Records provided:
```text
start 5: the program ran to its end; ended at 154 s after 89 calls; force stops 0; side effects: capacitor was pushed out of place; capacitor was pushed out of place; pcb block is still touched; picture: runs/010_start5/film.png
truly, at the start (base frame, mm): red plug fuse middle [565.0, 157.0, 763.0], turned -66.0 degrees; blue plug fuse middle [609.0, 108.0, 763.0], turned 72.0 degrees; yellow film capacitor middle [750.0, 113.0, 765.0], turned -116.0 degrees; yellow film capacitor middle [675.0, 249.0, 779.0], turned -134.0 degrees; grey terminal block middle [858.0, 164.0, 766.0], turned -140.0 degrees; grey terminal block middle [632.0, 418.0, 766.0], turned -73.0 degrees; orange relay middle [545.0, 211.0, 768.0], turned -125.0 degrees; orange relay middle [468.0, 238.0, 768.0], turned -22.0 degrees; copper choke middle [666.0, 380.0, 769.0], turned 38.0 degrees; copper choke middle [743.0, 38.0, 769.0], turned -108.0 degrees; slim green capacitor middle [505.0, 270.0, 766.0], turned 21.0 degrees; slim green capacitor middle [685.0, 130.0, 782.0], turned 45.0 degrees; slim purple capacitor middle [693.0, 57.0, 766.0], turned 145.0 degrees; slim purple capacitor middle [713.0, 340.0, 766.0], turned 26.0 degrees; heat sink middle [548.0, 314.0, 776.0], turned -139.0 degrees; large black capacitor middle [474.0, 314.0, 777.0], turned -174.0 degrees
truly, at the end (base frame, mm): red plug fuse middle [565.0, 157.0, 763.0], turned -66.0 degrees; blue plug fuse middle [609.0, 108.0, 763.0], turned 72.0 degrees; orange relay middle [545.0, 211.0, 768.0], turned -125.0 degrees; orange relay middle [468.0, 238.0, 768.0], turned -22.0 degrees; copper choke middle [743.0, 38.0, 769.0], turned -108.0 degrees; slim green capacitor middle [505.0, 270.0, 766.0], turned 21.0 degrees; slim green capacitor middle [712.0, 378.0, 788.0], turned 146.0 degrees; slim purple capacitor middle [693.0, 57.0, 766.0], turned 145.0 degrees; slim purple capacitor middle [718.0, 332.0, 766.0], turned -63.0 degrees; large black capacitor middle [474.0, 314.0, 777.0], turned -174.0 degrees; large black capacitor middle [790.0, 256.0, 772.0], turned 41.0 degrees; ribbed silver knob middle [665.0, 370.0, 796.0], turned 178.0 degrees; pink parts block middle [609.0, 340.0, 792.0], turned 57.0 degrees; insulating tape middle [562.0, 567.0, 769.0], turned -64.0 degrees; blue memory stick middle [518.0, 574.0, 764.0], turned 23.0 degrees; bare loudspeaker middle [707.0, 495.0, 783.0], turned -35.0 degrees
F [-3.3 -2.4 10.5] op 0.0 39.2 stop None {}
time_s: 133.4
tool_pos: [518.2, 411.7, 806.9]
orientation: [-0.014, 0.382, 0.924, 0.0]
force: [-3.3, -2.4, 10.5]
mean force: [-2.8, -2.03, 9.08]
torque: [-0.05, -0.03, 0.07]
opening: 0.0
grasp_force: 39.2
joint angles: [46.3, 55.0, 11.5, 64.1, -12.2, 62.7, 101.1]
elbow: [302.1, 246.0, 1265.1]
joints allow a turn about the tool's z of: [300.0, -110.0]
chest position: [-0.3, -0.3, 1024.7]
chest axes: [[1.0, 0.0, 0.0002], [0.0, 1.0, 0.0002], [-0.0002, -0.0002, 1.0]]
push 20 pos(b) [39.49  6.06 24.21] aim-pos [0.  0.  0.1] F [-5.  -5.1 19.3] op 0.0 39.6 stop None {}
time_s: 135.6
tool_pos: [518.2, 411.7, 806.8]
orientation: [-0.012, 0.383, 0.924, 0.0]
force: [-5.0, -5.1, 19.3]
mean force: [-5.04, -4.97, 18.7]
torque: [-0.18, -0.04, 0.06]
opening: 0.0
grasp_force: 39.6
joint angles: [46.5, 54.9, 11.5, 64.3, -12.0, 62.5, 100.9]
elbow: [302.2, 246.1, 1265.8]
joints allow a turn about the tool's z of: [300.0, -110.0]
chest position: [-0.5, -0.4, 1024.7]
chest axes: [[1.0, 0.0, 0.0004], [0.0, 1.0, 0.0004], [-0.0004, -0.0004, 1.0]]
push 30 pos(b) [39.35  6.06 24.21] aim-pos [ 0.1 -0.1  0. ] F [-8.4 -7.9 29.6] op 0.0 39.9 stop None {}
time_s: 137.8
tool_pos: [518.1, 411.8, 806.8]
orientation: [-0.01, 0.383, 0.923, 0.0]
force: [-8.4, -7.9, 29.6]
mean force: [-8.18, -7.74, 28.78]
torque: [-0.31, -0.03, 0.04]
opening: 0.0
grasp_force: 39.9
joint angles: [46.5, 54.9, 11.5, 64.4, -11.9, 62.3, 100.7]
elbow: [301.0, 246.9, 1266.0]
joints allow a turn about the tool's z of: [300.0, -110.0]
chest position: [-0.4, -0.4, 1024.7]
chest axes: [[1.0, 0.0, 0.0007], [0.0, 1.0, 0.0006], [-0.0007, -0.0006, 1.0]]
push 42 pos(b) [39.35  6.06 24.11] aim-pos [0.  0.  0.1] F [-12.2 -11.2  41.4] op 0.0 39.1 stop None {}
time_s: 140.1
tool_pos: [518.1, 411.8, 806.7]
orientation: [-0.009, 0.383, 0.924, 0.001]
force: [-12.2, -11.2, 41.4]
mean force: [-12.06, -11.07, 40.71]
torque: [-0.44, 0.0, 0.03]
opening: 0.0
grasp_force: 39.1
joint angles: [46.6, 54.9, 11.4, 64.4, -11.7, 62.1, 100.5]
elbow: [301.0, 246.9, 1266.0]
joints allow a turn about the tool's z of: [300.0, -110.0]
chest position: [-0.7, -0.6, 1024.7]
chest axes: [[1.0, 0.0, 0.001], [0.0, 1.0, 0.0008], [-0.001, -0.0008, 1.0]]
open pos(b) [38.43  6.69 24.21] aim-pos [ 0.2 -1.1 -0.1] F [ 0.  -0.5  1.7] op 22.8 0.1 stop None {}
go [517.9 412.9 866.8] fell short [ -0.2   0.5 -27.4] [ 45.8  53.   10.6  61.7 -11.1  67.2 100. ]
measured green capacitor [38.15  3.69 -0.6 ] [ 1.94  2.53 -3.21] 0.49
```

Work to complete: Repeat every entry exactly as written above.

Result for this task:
```text
start 5: the program ran to its end; ended at 154 s after 89 calls; force stops 0; side effects: capacitor was pushed out of place; capacitor was pushed out of place; pcb block is still touched; picture: runs/010_start5/film.png
truly, at the start (base frame, mm): red plug fuse middle [565.0, 157.0, 763.0], turned -66.0 degrees; blue plug fuse middle [609.0, 108.0, 763.0], turned 72.0 degrees; yellow film capacitor middle [750.0, 113.0, 765.0], turned -116.0 degrees; yellow film capacitor middle [675.0, 249.0, 779.0], turned -134.0 degrees; grey terminal block middle [858.0, 164.0, 766.0], turned -140.0 degrees; grey terminal block middle [632.0, 418.0, 766.0], turned -73.0 degrees; orange relay middle [545.0, 211.0, 768.0], turned -125.0 degrees; orange relay middle [468.0, 238.0, 768.0], turned -22.0 degrees; copper choke middle [666.0, 380.0, 769.0], turned 38.0 degrees; copper choke middle [743.0, 38.0, 769.0], turned -108.0 degrees; slim green capacitor middle [505.0, 270.0, 766.0], turned 21.0 degrees; slim green capacitor middle [685.0, 130.0, 782.0], turned 45.0 degrees; slim purple capacitor middle [693.0, 57.0, 766.0], turned 145.0 degrees; slim purple capacitor middle [713.0, 340.0, 766.0], turned 26.0 degrees; heat sink middle [548.0, 314.0, 776.0], turned -139.0 degrees; large black capacitor middle [474.0, 314.0, 777.0], turned -174.0 degrees
truly, at the end (base frame, mm): red plug fuse middle [565.0, 157.0, 763.0], turned -66.0 degrees; blue plug fuse middle [609.0, 108.0, 763.0], turned 72.0 degrees; orange relay middle [545.0, 211.0, 768.0], turned -125.0 degrees; orange relay middle [468.0, 238.0, 768.0], turned -22.0 degrees; copper choke middle [743.0, 38.0, 769.0], turned -108.0 degrees; slim green capacitor middle [505.0, 270.0, 766.0], turned 21.0 degrees; slim green capacitor middle [712.0, 378.0, 788.0], turned 146.0 degrees; slim purple capacitor middle [693.0, 57.0, 766.0], turned 145.0 degrees; slim purple capacitor middle [718.0, 332.0, 766.0], turned -63.0 degrees; large black capacitor middle [474.0, 314.0, 777.0], turned -174.0 degrees; large black capacitor middle [790.0, 256.0, 772.0], turned 41.0 degrees; ribbed silver knob middle [665.0, 370.0, 796.0], turned 178.0 degrees; pink parts block middle [609.0, 340.0, 792.0], turned 57.0 degrees; insulating tape middle [562.0, 567.0, 769.0], turned -64.0 degrees; blue memory stick middle [518.0, 574.0, 764.0], turned 23.0 degrees; bare loudspeaker middle [707.0, 495.0, 783.0], turned -35.0 degrees
F [-3.3 -2.4 10.5] op 0.0 39.2 stop None {}
time_s: 133.4
tool_pos: [518.2, 411.7, 806.9]
orientation: [-0.014, 0.382, 0.924, 0.0]
force: [-3.3, -2.4, 10.5]
mean force: [-2.8, -2.03, 9.08]
torque: [-0.05, -0.03, 0.07]
opening: 0.0
grasp_force: 39.2
joint angles: [46.3, 55.0, 11.5, 64.1, -12.2, 62.7, 101.1]
elbow: [302.1, 246.0, 1265.1]
joints allow a turn about the tool's z of: [300.0, -110.0]
chest position: [-0.3, -0.3, 1024.7]
chest axes: [[1.0, 0.0, 0.0002], [0.0, 1.0, 0.0002], [-0.0002, -0.0002, 1.0]]
push 20 pos(b) [39.49  6.06 24.21] aim-pos [0.  0.  0.1] F [-5.  -5.1 19.3] op 0.0 39.6 stop None {}
time_s: 135.6
tool_pos: [518.2, 411.7, 806.8]
orientation: [-0.012, 0.383, 0.924, 0.0]
force: [-5.0, -5.1, 19.3]
mean force: [-5.04, -4.97, 18.7]
torque: [-0.18, -0.04, 0.06]
opening: 0.0
grasp_force: 39.6
joint angles: [46.5, 54.9, 11.5, 64.3, -12.0, 62.5, 100.9]
elbow: [302.2, 246.1, 1265.8]
joints allow a turn about the tool's z of: [300.0, -110.0]
chest position: [-0.5, -0.4, 1024.7]
chest axes: [[1.0, 0.0, 0.0004], [0.0, 1.0, 0.0004], [-0.0004, -0.0004, 1.0]]
push 30 pos(b) [39.35  6.06 24.21] aim-pos [ 0.1 -0.1  0. ] F [-8.4 -7.9 29.6] op 0.0 39.9 stop None {}
time_s: 137.8
tool_pos: [518.1, 411.8, 806.8]
orientation: [-0.01, 0.383, 0.923, 0.0]
force: [-8.4, -7.9, 29.6]
mean force: [-8.18, -7.74, 28.78]
torque: [-0.31, -0.03, 0.04]
opening: 0.0
grasp_force: 39.9
joint angles: [46.5, 54.9, 11.5, 64.4, -11.9, 62.3, 100.7]
elbow: [301.0, 246.9, 1266.0]
joints allow a turn about the tool's z of: [300.0, -110.0]
chest position: [-0.4, -0.4, 1024.7]
chest axes: [[1.0, 0.0, 0.0007], [0.0, 1.0, 0.0006], [-0.0007, -0.0006, 1.0]]
push 42 pos(b) [39.35  6.06 24.11] aim-pos [0.  0.  0.1] F [-12.2 -11.2  41.4] op 0.0 39.1 stop None {}
time_s: 140.1
tool_pos: [518.1, 411.8, 806.7]
orientation: [-0.009, 0.383, 0.924, 0.001]
force: [-12.2, -11.2, 41.4]
mean force: [-12.06, -11.07, 40.71]
torque: [-0.44, 0.0, 0.03]
opening: 0.0
grasp_force: 39.1
joint angles: [46.6, 54.9, 11.4, 64.4, -11.7, 62.1, 100.5]
elbow: [301.0, 246.9, 1266.0]
joints allow a turn about the tool's z of: [300.0, -110.0]
chest position: [-0.7, -0.6, 1024.7]
chest axes: [[1.0, 0.0, 0.001], [0.0, 1.0, 0.0008], [-0.001, -0.0008, 1.0]]
open pos(b) [38.43  6.69 24.21] aim-pos [ 0.2 -1.1 -0.1] F [ 0.  -0.5  1.7] op 22.8 0.1 stop None {}
go [517.9 412.9 866.8] fell short [ -0.2   0.5 -27.4] [ 45.8  53.   10.6  61.7 -11.1  67.2 100. ]
measured green capacitor [38.15  3.69 -0.6 ] [ 1.94  2.53 -3.21] 0.49
```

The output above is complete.